Тринадцати лет он пережил потрясение, внезапно опрокинувшее философию отца. Это произошло в областном городе, куда отец отправлял его на зиму к тетке, чтобы дать ему возможность учиться в десятилетке.
Какой-то незадачливый педагог додумался устроить экскурсию детей на мясокомбинат — "в целях приближения к освоению понимания значения животноводства как решающей проблемы края", а другие чиновники, равнодушные к детям, однако такими же суконными словами уверенно рассуждавшие о детской психологии, не только не остановили его в преступном этом намерении, но, наоборот, одобрили данное мероприятие.
Запах крови, томительный и душный, встретил детей за первой же дверью, ведущей в цехи.

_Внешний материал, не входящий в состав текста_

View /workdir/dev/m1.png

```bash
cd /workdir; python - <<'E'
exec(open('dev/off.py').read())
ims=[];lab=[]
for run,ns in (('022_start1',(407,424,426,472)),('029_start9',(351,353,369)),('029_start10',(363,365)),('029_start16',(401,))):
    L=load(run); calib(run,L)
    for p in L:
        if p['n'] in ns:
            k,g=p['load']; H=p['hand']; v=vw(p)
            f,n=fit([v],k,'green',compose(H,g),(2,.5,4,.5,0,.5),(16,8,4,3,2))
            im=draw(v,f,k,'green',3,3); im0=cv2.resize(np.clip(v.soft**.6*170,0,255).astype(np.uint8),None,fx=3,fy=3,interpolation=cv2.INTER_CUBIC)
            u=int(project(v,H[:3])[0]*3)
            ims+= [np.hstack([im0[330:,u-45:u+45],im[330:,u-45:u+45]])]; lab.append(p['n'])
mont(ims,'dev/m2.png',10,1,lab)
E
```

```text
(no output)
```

Кровь темным и еще горячим потоком текла по канавкам в полу, кровью были забрызганы белые халаты людей, мелькавших в теплом, влажном тумане, подымавшемся от парного мяса. Они снимали шкуры, отрубали копыта, спиливали рога, и всюду, задевая детей, медленным нескончаемым потоком плыли над головами подвешенные к рельсам красные ободранные туши.
Бледные от волнения, с бьющимися маленькими сердцами, дети, стараясь храбро делать вид, что им все равно, дрожащей, теснящейся друг к другу стайкой шли за самодовольным педагогом, который, расспрашивая сопровождавшего экскурсию инженера, так и сыпал цифрами, названиями, техническими пояснениями.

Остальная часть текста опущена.